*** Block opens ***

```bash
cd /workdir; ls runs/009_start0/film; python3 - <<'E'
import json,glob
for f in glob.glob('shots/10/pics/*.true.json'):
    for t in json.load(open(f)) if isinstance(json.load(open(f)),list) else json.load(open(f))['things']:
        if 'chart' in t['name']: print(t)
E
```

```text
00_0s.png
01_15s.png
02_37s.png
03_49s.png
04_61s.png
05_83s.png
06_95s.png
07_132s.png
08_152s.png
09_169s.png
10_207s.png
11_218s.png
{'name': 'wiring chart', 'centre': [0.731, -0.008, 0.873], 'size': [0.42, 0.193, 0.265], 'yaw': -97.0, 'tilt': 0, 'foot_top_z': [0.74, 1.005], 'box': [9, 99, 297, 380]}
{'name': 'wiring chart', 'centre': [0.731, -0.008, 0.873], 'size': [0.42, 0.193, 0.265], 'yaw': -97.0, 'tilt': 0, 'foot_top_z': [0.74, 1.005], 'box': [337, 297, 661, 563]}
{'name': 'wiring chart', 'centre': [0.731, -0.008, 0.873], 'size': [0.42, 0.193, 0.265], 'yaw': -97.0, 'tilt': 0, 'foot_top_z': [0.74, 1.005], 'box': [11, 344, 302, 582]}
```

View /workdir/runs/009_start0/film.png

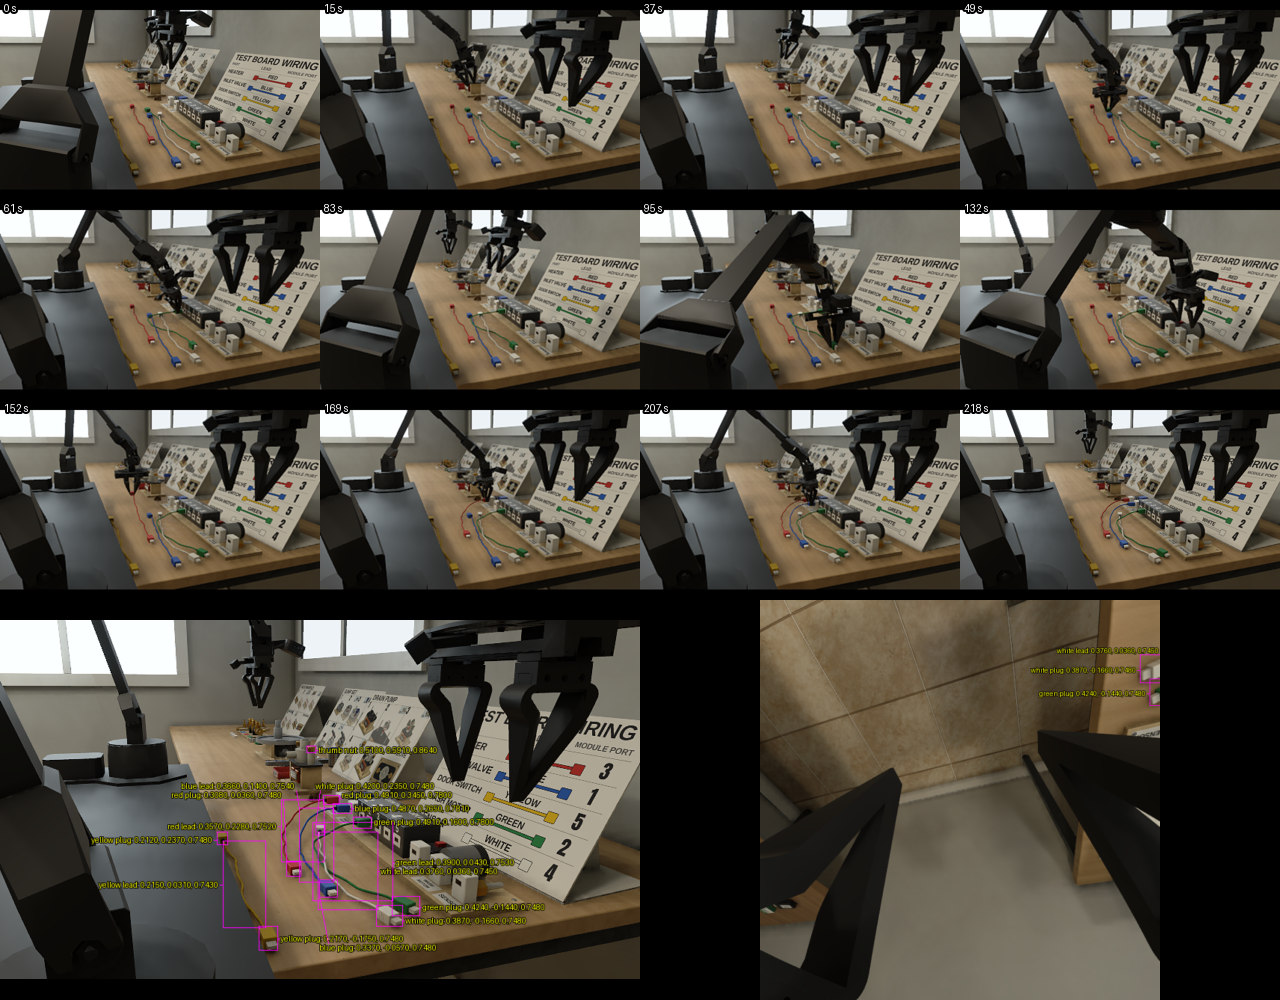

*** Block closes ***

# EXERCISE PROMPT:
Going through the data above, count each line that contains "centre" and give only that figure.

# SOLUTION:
3